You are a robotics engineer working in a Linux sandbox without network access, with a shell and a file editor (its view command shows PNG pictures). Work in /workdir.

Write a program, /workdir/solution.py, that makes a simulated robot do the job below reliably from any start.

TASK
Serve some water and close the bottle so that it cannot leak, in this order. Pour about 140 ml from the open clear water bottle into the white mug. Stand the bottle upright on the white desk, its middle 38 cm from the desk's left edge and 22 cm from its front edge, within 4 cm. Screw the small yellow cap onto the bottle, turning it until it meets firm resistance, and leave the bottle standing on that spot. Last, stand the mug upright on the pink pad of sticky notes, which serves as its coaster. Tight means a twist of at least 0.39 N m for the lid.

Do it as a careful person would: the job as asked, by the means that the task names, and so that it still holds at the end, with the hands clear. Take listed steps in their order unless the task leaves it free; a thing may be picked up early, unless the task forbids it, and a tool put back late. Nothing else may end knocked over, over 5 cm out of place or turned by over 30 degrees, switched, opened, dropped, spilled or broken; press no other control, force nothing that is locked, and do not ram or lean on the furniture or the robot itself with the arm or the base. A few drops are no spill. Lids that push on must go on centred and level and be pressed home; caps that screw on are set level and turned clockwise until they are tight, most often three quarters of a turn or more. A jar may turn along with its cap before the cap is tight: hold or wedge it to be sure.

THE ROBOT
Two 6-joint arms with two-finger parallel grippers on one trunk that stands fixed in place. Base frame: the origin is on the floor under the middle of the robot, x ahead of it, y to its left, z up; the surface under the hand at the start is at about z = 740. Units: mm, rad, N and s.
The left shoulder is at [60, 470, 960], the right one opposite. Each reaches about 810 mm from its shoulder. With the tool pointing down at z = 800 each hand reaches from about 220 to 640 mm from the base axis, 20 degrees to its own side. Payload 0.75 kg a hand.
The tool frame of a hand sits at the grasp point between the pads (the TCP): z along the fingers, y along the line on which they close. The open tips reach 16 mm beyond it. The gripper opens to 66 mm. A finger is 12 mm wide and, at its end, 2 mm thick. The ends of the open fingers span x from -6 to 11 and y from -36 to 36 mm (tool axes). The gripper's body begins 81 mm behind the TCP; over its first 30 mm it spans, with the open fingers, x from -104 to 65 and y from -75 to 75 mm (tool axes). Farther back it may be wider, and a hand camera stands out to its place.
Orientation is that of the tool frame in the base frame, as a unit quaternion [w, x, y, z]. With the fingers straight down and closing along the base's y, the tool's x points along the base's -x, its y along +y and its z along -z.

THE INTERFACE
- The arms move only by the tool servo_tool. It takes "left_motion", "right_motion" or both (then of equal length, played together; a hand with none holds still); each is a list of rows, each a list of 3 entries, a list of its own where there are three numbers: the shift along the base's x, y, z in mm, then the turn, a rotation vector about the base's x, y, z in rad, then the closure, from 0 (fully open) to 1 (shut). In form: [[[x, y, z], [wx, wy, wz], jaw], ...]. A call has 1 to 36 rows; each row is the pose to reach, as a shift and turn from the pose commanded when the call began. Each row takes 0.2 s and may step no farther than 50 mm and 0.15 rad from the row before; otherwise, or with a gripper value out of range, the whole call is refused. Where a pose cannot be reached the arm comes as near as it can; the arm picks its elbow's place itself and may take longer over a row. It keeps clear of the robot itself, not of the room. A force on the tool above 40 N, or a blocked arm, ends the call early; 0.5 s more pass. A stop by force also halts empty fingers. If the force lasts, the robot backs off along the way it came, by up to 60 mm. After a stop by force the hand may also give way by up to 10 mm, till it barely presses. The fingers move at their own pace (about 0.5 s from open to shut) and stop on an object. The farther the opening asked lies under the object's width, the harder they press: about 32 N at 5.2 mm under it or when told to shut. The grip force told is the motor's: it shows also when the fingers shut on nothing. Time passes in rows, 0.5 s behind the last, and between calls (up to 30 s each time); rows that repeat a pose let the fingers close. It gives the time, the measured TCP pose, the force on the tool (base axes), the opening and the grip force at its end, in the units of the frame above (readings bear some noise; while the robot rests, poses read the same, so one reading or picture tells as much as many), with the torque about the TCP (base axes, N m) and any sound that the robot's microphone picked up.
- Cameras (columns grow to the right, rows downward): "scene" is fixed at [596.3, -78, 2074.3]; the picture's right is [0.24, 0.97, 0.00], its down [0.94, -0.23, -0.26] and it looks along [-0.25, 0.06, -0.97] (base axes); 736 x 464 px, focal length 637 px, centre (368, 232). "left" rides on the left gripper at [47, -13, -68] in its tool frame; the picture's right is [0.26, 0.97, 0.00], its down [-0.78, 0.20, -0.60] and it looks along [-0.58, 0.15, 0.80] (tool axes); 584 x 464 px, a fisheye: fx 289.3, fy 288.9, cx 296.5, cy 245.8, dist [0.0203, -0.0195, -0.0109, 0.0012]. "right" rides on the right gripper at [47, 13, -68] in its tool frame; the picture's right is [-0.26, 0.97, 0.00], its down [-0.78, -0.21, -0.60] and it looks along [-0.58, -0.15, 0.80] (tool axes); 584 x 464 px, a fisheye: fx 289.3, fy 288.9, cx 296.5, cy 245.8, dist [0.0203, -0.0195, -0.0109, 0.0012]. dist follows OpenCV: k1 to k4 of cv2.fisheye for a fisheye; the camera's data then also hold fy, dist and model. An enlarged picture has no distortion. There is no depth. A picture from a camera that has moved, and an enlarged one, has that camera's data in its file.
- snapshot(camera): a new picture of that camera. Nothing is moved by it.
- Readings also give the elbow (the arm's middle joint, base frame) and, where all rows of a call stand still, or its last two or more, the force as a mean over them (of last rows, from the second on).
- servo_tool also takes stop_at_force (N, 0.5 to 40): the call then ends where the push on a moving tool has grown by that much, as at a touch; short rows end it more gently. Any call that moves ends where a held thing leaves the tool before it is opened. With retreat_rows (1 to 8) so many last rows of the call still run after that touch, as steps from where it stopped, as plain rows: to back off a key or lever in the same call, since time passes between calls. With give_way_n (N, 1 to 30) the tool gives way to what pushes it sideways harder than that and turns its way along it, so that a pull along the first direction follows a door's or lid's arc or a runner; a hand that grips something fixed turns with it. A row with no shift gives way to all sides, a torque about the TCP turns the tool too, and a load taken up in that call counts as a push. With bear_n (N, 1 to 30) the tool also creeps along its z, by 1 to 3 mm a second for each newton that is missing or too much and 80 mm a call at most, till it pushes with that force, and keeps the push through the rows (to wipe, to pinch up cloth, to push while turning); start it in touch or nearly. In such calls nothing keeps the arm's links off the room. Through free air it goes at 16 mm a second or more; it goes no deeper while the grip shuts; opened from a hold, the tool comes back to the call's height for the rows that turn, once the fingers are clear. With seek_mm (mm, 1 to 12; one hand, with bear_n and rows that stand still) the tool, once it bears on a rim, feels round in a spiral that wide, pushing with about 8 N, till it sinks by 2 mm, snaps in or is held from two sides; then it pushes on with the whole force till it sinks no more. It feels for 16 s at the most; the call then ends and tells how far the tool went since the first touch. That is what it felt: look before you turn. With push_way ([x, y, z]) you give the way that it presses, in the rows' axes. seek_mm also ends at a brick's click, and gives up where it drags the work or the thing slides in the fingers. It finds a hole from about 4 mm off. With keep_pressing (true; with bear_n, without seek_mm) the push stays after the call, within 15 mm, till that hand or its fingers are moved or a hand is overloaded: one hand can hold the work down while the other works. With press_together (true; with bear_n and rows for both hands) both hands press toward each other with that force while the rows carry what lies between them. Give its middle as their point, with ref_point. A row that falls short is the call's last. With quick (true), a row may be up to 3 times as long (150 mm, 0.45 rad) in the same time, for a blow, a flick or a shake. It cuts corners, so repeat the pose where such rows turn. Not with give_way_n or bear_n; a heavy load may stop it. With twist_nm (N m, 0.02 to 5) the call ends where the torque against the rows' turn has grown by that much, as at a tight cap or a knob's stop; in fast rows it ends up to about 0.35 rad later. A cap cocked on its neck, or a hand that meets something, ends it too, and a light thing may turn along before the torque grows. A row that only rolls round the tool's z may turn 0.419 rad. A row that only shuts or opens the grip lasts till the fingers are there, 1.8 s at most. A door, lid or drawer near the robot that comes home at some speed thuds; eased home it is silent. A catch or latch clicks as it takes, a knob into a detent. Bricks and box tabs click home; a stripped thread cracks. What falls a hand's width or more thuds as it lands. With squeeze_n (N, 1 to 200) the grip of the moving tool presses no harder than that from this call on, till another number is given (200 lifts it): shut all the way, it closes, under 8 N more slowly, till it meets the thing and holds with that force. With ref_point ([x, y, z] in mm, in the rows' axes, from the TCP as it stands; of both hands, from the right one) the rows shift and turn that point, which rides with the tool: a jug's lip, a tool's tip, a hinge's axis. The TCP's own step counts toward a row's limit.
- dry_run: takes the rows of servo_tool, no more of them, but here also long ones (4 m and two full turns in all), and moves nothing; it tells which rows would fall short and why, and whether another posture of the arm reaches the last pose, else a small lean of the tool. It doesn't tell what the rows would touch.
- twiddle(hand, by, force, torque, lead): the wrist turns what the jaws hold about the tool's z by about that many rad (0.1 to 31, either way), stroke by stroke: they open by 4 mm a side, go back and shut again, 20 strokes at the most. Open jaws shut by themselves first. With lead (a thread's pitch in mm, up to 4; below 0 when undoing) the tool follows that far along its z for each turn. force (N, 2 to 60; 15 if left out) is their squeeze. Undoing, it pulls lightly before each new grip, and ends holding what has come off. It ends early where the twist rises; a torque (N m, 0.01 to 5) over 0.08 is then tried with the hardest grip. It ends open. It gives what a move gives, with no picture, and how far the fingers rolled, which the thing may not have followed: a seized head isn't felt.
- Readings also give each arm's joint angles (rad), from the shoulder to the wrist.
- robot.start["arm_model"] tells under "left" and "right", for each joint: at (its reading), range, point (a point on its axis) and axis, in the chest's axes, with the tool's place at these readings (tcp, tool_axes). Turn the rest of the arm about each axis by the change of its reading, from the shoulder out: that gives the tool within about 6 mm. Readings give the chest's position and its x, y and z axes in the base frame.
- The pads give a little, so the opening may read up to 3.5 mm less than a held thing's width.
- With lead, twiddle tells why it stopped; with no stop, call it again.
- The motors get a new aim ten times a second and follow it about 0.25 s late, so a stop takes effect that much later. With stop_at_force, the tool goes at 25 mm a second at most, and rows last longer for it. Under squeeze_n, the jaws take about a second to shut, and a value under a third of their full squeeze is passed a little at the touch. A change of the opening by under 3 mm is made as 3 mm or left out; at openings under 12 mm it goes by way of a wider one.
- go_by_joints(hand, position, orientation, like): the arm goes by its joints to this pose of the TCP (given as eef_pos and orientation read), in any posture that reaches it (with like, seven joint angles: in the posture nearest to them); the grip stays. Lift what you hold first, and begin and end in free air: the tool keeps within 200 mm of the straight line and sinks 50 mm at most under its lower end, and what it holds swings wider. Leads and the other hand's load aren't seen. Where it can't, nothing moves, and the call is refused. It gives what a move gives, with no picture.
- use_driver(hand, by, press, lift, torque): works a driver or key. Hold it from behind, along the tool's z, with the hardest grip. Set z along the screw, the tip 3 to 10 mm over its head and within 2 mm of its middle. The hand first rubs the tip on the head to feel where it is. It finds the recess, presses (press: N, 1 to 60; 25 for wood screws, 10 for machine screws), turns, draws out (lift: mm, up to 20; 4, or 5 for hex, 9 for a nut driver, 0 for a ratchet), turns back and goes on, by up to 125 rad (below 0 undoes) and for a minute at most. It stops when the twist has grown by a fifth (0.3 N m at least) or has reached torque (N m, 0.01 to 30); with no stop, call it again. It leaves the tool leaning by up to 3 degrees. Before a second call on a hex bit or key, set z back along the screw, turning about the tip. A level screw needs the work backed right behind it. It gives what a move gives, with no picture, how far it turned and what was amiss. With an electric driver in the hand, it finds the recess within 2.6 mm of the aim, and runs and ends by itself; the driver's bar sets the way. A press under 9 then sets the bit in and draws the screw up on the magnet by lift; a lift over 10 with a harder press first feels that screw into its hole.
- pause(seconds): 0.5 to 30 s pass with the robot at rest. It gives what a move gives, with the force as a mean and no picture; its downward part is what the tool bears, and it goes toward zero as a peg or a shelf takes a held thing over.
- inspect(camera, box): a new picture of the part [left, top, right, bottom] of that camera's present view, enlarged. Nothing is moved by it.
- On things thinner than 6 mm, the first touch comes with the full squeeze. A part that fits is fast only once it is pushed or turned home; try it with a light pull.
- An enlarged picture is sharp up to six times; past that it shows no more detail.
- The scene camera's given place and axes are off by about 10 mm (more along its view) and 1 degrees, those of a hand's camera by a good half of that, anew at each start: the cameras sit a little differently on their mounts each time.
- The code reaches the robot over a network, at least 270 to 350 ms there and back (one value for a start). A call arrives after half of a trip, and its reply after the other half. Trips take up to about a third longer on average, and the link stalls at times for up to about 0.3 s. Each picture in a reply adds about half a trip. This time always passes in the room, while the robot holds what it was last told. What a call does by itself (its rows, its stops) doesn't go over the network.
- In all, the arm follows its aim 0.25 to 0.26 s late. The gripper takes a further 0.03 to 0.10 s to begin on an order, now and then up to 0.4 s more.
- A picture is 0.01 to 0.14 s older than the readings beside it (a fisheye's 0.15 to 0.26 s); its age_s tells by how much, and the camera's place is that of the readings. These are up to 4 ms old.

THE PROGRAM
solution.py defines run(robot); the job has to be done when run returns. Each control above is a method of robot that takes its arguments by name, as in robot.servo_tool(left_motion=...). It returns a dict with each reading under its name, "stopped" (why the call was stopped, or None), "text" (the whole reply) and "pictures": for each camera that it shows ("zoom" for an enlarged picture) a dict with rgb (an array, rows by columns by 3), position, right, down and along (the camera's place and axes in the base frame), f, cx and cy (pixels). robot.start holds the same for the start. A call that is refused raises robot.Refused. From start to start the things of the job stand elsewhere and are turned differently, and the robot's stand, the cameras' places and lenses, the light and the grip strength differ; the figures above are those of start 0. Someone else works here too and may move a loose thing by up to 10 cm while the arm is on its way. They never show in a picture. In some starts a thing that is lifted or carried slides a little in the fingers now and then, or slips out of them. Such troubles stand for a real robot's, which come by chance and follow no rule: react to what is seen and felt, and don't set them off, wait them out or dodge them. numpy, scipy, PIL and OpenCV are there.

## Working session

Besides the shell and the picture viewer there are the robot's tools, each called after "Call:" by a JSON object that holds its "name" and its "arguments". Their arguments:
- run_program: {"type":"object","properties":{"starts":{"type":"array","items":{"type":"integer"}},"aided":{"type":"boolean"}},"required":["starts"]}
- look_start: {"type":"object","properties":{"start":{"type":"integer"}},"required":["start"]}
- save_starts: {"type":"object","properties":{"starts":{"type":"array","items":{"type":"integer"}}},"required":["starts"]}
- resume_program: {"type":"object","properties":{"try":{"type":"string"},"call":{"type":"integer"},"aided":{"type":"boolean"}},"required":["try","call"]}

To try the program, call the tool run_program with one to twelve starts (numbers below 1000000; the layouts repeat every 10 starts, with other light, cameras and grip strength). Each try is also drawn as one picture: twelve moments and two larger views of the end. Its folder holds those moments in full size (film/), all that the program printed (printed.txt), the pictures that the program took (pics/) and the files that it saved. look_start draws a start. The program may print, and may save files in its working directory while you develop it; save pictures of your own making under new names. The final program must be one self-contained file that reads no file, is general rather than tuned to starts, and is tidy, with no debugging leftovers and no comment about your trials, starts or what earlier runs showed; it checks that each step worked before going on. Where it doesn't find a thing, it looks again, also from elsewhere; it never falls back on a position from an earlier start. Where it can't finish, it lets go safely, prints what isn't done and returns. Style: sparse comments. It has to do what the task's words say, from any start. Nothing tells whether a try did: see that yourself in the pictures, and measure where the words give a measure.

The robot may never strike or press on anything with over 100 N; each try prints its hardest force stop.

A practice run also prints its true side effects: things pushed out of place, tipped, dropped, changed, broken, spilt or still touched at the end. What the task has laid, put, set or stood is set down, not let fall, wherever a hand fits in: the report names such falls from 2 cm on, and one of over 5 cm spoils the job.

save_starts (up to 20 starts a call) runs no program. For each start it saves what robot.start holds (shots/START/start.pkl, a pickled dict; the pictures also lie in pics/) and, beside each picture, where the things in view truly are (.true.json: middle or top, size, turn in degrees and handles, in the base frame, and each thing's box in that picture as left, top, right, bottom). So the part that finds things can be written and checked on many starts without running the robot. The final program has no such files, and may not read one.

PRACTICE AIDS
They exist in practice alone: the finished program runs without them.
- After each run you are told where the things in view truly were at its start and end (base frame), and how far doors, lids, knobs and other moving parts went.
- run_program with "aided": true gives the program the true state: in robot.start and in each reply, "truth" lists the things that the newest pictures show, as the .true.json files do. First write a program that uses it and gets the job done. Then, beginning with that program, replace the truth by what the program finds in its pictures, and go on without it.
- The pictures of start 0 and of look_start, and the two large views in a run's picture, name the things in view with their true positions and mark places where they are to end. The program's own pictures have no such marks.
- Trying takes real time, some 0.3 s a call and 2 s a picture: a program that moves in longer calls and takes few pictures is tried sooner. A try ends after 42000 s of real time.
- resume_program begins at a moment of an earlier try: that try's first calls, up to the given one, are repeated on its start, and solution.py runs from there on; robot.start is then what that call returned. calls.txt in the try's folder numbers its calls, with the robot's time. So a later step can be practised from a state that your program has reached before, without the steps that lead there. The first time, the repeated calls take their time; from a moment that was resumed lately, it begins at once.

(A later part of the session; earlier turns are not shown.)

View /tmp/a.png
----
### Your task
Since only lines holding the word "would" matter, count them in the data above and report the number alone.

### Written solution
2